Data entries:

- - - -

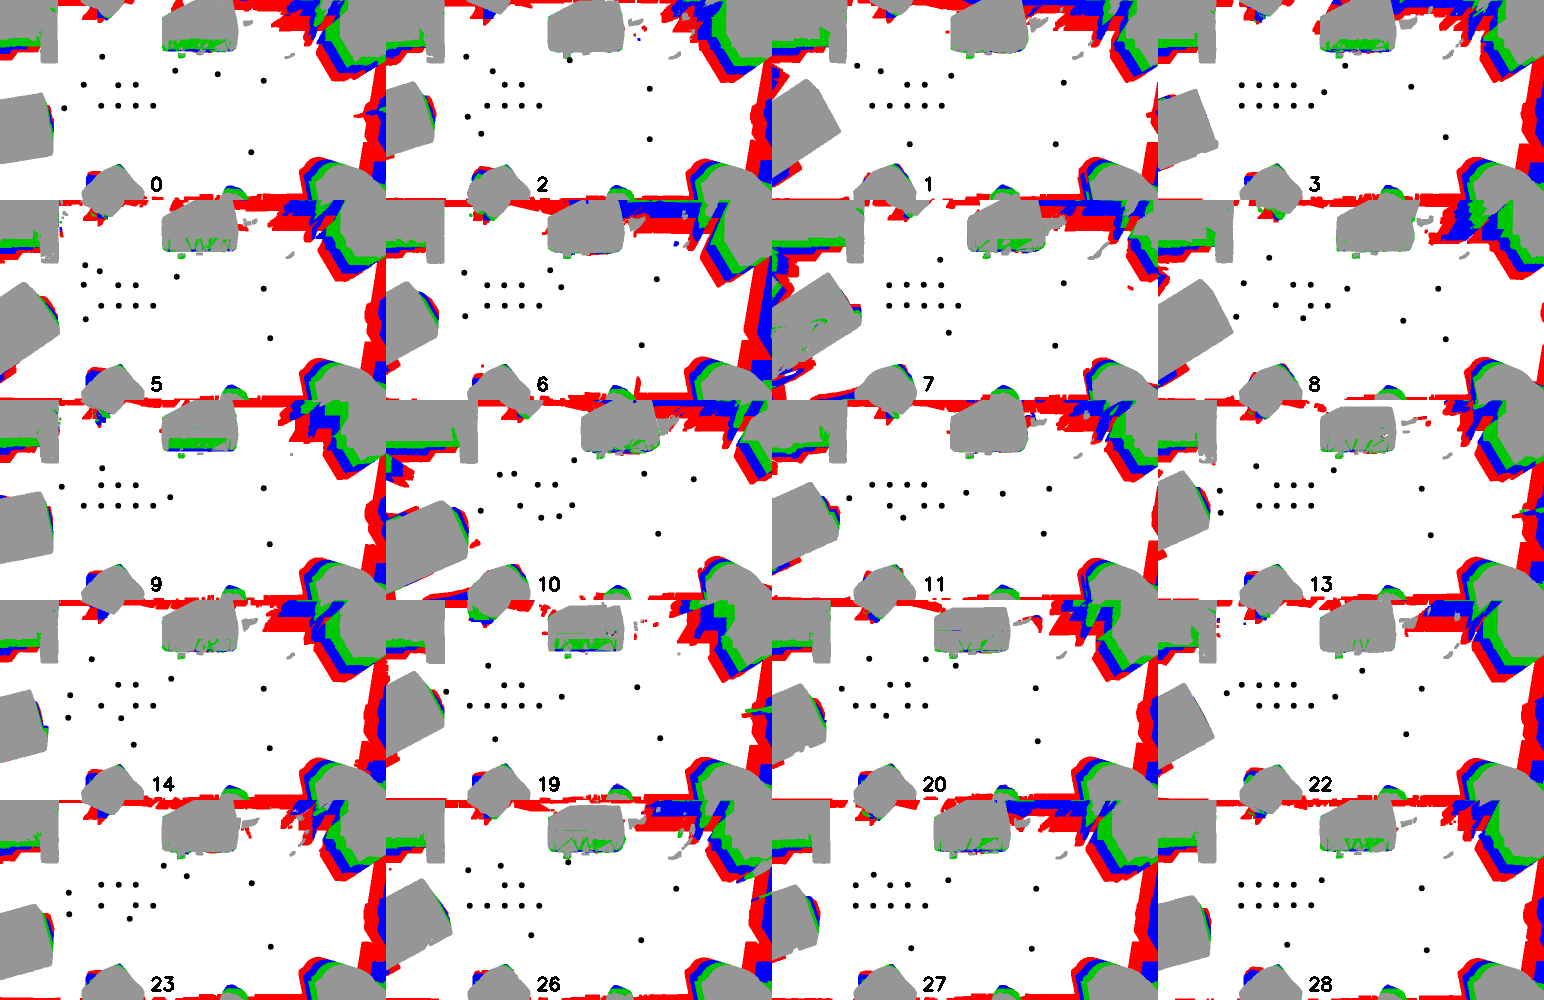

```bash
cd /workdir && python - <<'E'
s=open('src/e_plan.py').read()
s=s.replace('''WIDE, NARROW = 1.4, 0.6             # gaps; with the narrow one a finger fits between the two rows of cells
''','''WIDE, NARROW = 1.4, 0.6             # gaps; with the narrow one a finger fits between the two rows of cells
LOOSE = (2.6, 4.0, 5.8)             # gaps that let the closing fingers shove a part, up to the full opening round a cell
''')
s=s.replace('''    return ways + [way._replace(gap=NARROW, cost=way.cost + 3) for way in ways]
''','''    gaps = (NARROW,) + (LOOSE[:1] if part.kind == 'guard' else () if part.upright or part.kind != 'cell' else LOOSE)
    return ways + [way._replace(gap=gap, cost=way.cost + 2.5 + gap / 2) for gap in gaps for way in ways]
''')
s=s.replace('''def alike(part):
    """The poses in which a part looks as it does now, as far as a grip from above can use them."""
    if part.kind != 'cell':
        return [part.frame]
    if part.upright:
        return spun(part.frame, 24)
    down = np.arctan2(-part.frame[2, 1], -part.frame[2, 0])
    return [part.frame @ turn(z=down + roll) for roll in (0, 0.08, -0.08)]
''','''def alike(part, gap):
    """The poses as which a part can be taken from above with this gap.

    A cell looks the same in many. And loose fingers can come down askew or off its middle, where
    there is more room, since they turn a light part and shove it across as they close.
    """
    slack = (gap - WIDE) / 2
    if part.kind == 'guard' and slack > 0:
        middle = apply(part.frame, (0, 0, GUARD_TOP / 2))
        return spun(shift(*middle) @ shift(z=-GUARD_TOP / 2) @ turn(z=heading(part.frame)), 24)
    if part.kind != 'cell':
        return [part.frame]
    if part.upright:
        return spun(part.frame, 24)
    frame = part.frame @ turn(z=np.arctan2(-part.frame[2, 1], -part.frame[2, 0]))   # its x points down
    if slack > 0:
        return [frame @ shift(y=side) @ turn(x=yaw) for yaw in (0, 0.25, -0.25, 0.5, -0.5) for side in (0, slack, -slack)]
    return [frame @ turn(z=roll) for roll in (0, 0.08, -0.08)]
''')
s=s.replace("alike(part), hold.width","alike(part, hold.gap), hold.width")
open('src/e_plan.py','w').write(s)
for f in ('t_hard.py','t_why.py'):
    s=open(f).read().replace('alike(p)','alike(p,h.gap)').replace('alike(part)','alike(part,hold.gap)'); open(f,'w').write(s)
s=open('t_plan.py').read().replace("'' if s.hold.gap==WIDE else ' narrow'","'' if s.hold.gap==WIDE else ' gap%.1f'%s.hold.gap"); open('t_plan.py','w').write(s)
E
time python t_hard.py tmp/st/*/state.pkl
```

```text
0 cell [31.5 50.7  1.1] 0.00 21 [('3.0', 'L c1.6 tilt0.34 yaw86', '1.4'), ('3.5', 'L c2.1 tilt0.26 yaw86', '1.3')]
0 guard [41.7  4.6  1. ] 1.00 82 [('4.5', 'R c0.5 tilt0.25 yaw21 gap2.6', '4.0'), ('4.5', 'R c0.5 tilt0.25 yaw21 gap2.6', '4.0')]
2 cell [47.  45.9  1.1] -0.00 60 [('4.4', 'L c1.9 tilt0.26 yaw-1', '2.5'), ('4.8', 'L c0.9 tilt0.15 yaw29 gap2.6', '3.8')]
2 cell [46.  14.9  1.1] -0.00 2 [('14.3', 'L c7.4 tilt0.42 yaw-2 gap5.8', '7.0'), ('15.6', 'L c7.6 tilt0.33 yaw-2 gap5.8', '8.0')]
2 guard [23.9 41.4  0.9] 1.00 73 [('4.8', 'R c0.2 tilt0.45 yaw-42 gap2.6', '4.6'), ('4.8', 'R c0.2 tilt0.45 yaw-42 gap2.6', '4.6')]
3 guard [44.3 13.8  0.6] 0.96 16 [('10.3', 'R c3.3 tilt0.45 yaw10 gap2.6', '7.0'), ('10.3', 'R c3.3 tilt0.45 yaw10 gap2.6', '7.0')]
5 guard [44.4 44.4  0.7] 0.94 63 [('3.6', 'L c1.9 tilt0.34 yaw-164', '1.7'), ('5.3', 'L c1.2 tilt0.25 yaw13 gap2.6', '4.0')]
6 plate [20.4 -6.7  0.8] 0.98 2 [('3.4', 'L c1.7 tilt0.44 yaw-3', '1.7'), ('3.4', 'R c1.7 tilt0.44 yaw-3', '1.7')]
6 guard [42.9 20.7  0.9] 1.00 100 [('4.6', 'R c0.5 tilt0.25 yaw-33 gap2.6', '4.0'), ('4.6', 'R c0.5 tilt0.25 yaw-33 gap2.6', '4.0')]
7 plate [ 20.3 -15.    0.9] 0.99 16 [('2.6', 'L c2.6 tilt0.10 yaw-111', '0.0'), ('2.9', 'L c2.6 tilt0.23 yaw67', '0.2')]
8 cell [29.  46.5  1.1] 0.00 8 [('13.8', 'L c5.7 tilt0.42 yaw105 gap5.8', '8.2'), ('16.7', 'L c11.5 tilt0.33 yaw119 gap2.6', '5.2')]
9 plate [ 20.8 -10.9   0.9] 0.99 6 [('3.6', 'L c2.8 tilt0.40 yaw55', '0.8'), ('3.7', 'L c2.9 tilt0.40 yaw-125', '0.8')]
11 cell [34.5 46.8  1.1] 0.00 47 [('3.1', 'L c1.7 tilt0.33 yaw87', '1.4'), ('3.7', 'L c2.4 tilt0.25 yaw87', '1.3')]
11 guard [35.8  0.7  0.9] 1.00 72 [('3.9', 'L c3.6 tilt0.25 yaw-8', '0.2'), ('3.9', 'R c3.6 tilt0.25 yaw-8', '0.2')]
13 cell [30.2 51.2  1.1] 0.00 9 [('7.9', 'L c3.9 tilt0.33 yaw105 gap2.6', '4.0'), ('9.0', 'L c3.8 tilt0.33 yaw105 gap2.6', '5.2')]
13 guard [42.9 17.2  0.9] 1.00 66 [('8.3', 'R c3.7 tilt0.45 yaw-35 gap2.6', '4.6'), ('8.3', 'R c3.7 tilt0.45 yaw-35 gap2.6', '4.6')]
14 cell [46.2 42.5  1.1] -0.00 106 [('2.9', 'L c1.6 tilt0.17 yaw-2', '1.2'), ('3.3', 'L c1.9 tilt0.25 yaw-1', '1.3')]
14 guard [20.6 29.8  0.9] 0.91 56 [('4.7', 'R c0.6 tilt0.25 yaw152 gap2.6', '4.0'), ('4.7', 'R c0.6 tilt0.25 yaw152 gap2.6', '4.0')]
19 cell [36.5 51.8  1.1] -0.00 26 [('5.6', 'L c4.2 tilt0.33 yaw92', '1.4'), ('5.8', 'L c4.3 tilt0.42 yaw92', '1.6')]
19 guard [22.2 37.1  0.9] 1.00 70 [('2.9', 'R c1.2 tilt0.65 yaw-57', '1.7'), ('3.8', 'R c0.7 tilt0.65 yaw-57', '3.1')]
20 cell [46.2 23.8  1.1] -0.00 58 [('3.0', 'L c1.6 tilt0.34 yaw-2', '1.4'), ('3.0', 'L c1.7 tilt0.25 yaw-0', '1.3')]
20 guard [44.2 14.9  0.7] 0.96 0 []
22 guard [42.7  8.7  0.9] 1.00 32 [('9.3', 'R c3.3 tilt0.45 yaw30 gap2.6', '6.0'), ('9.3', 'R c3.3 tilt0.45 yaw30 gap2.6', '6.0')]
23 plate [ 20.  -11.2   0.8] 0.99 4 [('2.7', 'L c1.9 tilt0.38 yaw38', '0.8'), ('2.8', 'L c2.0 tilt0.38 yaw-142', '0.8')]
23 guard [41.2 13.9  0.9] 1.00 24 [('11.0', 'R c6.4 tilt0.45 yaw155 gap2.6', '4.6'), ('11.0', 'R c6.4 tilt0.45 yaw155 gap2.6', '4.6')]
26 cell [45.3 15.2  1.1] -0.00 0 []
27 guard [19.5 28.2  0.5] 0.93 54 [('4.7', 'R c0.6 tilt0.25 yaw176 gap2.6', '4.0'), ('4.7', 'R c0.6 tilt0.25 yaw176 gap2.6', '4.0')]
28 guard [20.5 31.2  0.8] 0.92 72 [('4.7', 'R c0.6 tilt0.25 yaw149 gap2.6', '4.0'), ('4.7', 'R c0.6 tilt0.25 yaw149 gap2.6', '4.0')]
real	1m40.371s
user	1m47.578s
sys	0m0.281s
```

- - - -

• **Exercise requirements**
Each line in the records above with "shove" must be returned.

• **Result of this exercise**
LOOSE = (2.6, 4.0, 5.8)             # gaps that let the closing fingers shove a part, up to the full opening round a cell
    there is more room, since they turn a light part and shove it across as they close.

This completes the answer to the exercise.